Overview of his research:
Software reverse engineering techniques, as one of the paramount cornerstones of cyber security, have been studied and developed for decades. However, some challenging problems are still fundamentally hard to solve. Zhibo's thesis aims to provide an up-to-date understanding of state-of-the-art reverse engineering tools that are indispensable in many security-related scenarios, including modern C decompilers and binary lifters, and shed light on further academic research and industrial development. Besides, with the rise of new deep-learning compilation technology, this thesis, for the first time, explores migrating traditional reverse engineering techniques to the emerging field of compiled DNN executables. Specifically, this thesis proposes the first decompilation work against DNN executables, pioneered software security analysis in the DNN executables field.
Breakthroughs of research:
His thesis provides a comprehensive understanding of state-of-the-art reverse engineering tools, including modern C decompilers and binary lifters. Besides, with extensive testing and assessing and considerable manual efforts, this thesis provides deep insights into the challenges and limitations of modern C decompilers and binary lifters. These results can be used to guide the following research work and practical industrial applications of reverse engineering tools.
Moreover, this thesis proposes the first decompiler for compiled DNN executables, enabling extraction of function DNN models from low-level binary coed that shows identical behaviors as the original models. As a seed work in the field of security software analysis of compiled DNN executables, his work will inspire a series of subsequent attacks and defenses and promote the progress of security research in the field.
Thanks to the department and supervisor:
Zhibo would like to express his gratitude to Prof. Shuai Wang and the members of the Cybersecurity lab.

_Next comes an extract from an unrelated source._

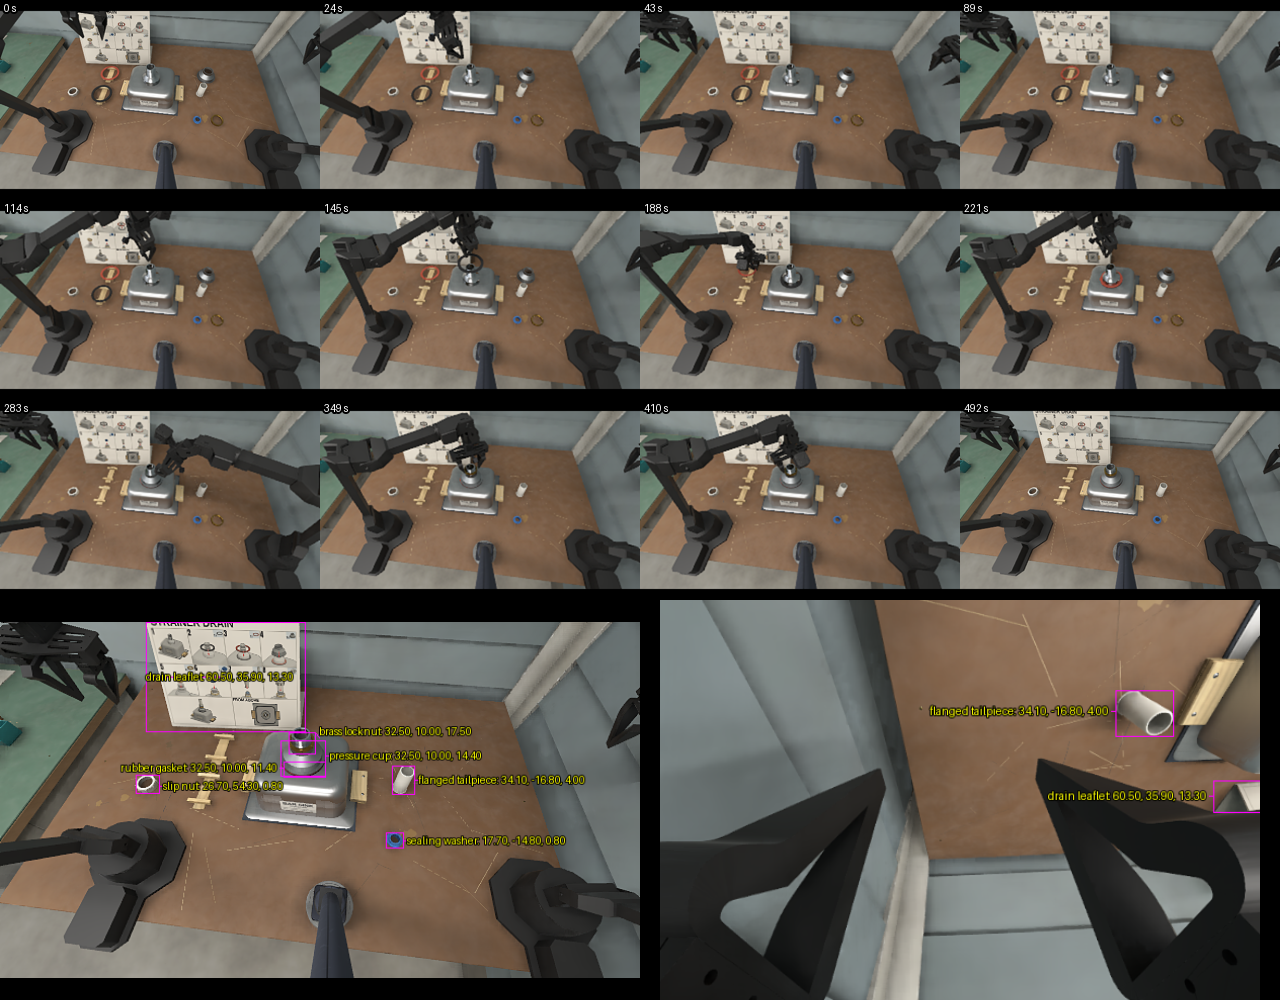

"I would like to thank Prof. Shuai Wang for his dedicated guidance. He is not only a creative researcher but also an excellent educator. He inspired my research enthusiasm and academic pursuit of binary analyses and reverse engineering. The CSE department provides an excellent research atmosphere, and many academic lectures have broadened my research vision and helped me a lot in my research. I would also like to thank all the members of the Cybersecurity lab, with whom I have had very enlightening and inspiring discussions."
Recent work and feeling:
"I am very grateful to receive the honorable mention of the best dissertation award, which is a recognition of all my hard work and persistence during my PhD study. Also, I would like to thank my supervisor and friends for their support and help, without which I could not have achieved this achievement. This award will motivate me to continue my in-depth research on binary security and make more contributions to the academic community."
Zhibo's recent work provides the first side channel analyses targeting deep learning compilation techniques. He demonstrates the first cache side-channel attack against compiled DNN executables. This work poses a severe security threat to deep learning services deployed on clouds and will alert the DNN compilation community further to promote the development of related side channel defense techniques.